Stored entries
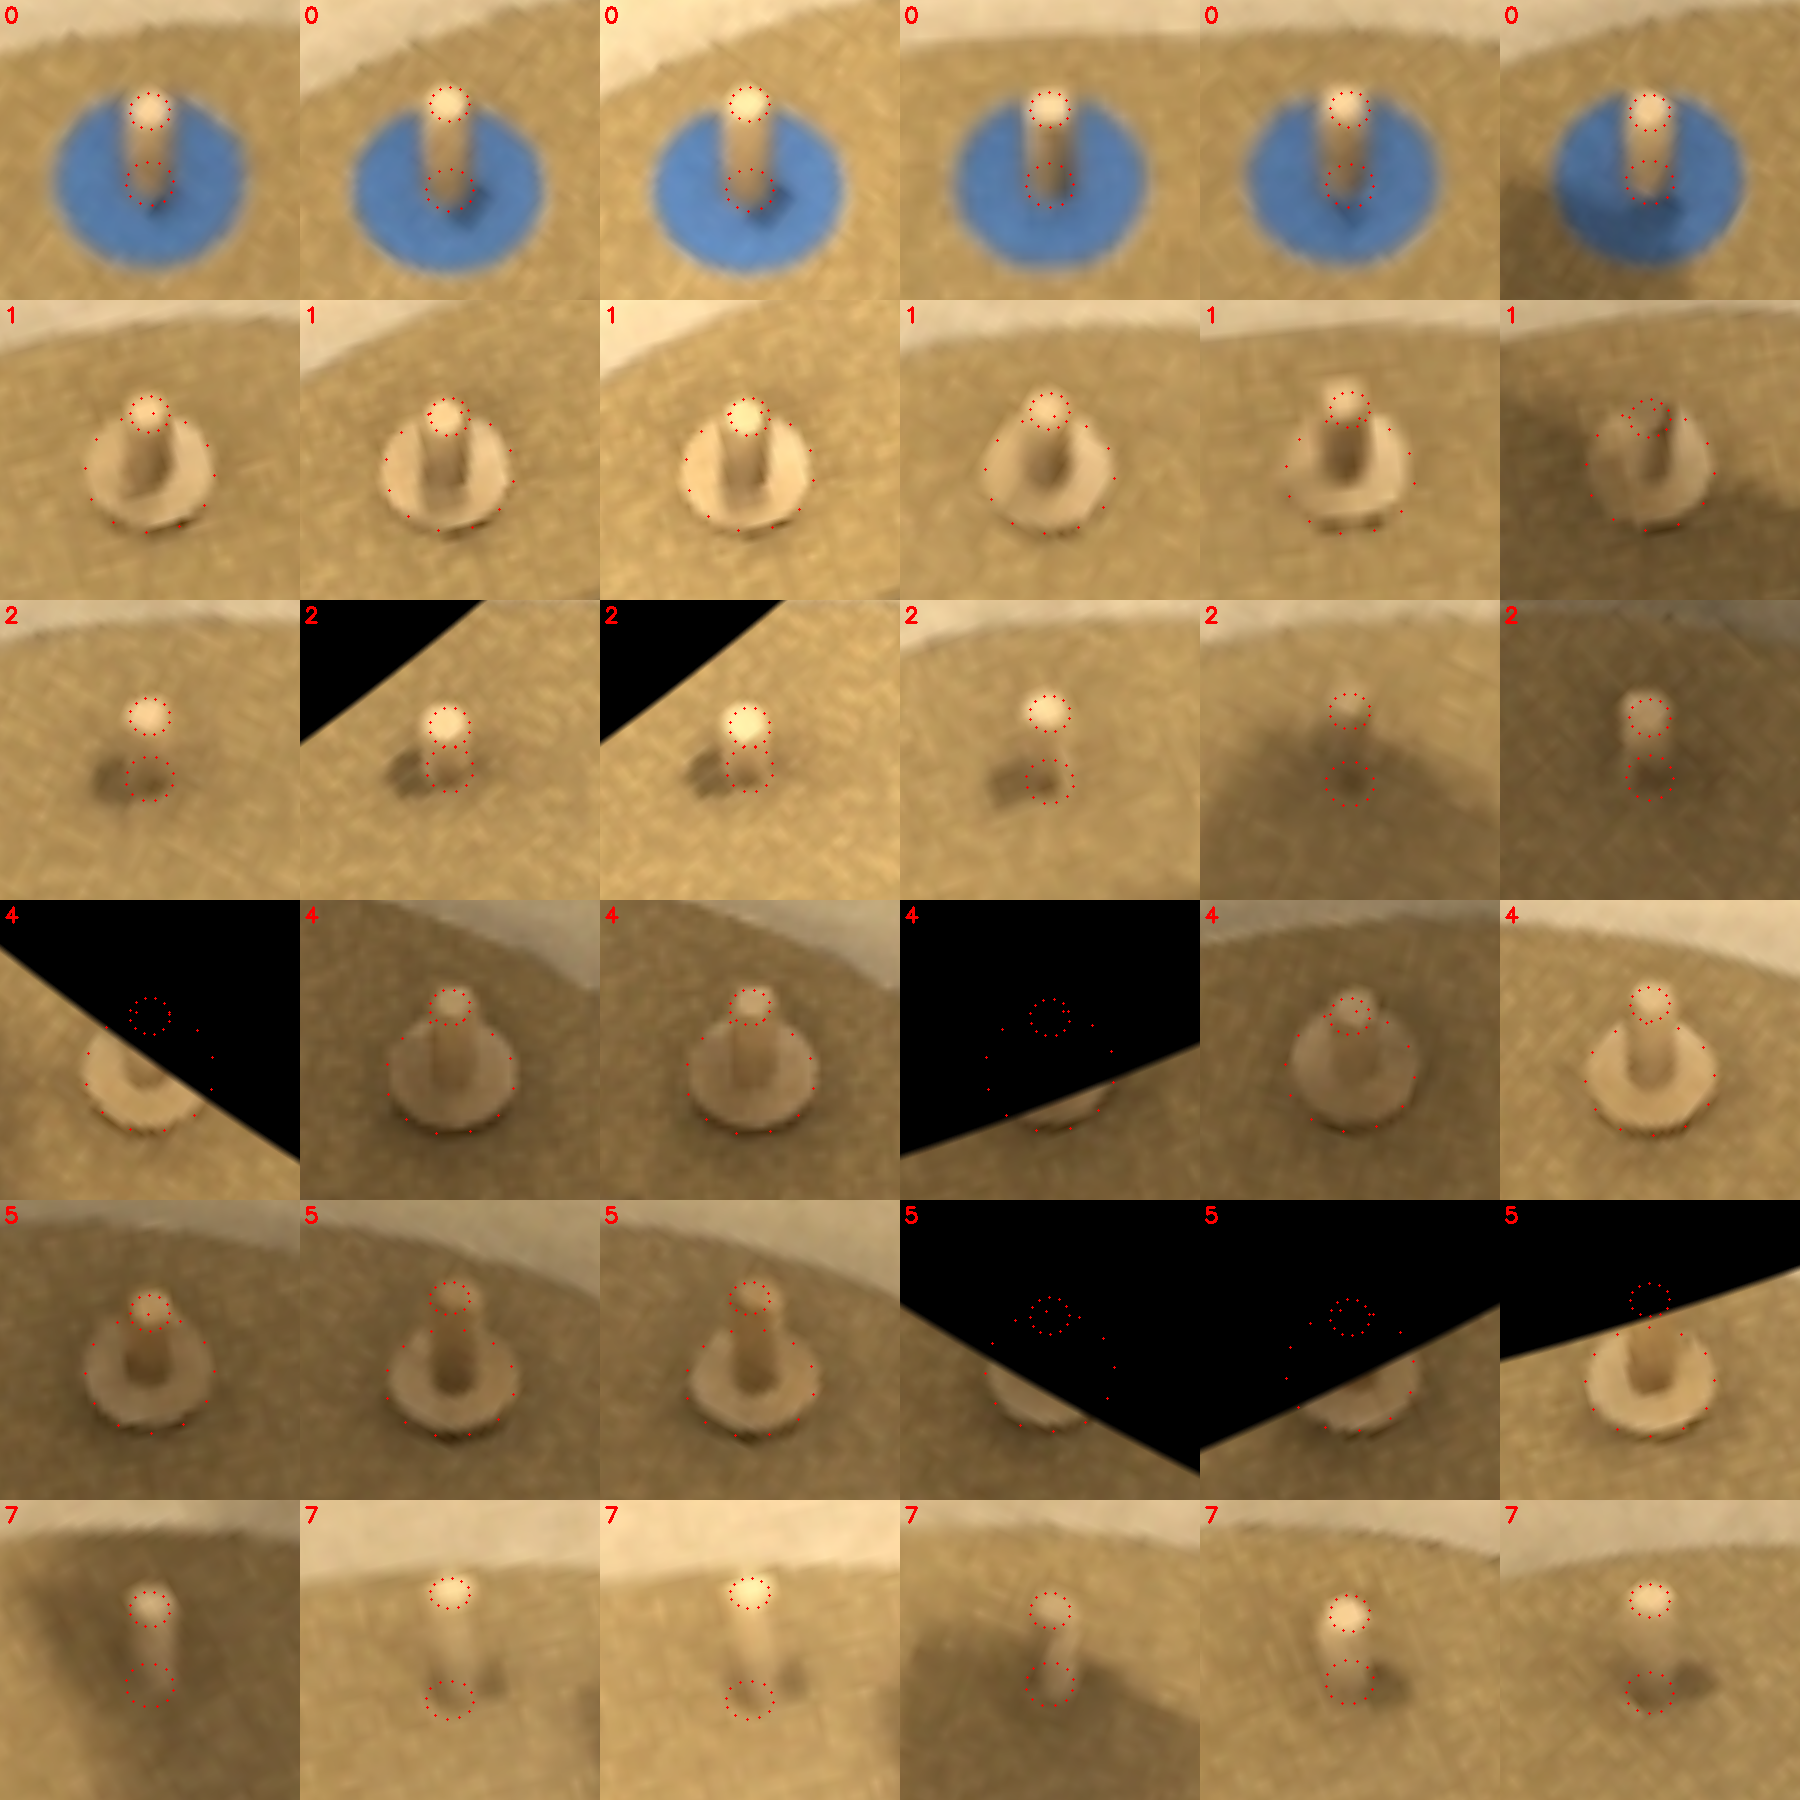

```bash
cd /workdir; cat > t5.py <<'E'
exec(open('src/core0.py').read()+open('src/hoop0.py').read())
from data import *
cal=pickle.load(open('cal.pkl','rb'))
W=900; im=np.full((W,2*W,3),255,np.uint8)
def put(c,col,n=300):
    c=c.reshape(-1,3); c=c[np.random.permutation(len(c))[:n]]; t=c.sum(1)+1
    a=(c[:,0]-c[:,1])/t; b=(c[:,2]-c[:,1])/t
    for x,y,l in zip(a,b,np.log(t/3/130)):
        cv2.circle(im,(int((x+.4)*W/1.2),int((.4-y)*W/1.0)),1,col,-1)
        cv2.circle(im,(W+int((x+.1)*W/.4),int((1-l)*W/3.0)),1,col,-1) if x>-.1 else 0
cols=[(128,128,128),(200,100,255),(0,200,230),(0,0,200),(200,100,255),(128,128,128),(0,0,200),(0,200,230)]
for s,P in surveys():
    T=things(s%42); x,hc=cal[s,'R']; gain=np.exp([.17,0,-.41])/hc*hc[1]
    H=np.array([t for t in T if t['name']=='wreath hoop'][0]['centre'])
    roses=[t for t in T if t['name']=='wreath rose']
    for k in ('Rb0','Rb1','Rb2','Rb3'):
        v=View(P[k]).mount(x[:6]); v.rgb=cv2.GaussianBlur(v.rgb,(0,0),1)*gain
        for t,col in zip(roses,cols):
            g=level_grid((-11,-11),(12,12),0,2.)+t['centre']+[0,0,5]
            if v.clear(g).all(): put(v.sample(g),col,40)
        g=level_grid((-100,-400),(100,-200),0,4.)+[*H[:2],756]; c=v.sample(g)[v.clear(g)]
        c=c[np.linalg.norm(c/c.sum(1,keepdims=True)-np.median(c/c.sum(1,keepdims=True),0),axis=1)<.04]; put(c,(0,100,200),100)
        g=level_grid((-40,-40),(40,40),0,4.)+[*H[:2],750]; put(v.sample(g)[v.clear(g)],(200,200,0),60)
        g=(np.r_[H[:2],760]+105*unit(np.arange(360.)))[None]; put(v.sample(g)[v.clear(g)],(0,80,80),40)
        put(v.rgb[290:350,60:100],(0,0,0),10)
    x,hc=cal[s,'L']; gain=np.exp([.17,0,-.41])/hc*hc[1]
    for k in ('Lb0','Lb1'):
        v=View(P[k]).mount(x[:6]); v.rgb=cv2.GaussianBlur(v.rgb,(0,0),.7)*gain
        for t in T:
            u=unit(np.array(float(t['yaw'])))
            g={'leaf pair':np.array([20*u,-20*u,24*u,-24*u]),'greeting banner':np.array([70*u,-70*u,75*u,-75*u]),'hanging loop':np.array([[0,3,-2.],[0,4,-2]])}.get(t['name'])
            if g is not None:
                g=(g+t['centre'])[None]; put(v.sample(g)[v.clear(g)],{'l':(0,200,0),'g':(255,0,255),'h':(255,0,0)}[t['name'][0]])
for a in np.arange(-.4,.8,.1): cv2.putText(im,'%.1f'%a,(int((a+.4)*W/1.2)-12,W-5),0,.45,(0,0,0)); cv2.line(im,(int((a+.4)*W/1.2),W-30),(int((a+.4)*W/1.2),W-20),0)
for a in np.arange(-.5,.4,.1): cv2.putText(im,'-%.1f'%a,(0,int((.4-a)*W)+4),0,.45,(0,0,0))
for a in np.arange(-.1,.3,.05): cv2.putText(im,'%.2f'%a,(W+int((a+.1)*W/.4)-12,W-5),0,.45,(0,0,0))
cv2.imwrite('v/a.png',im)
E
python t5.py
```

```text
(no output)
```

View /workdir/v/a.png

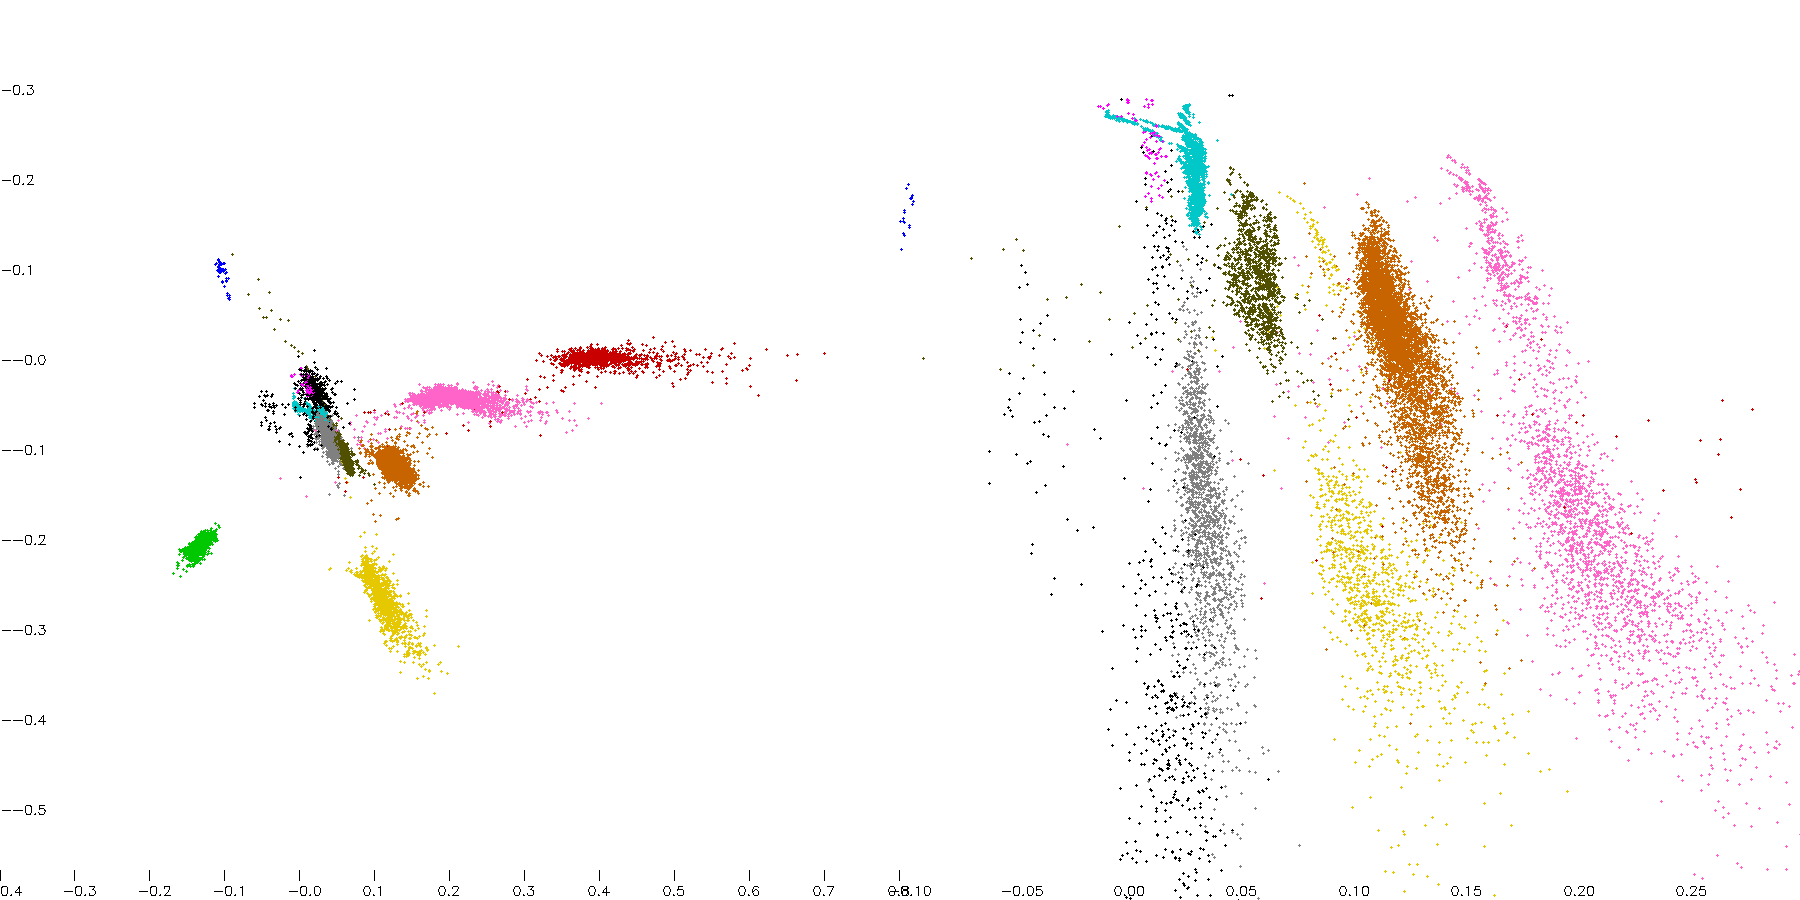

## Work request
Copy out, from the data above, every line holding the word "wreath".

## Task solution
    H=np.array([t for t in T if t['name']=='wreath hoop'][0]['centre'])
    roses=[t for t in T if t['name']=='wreath rose']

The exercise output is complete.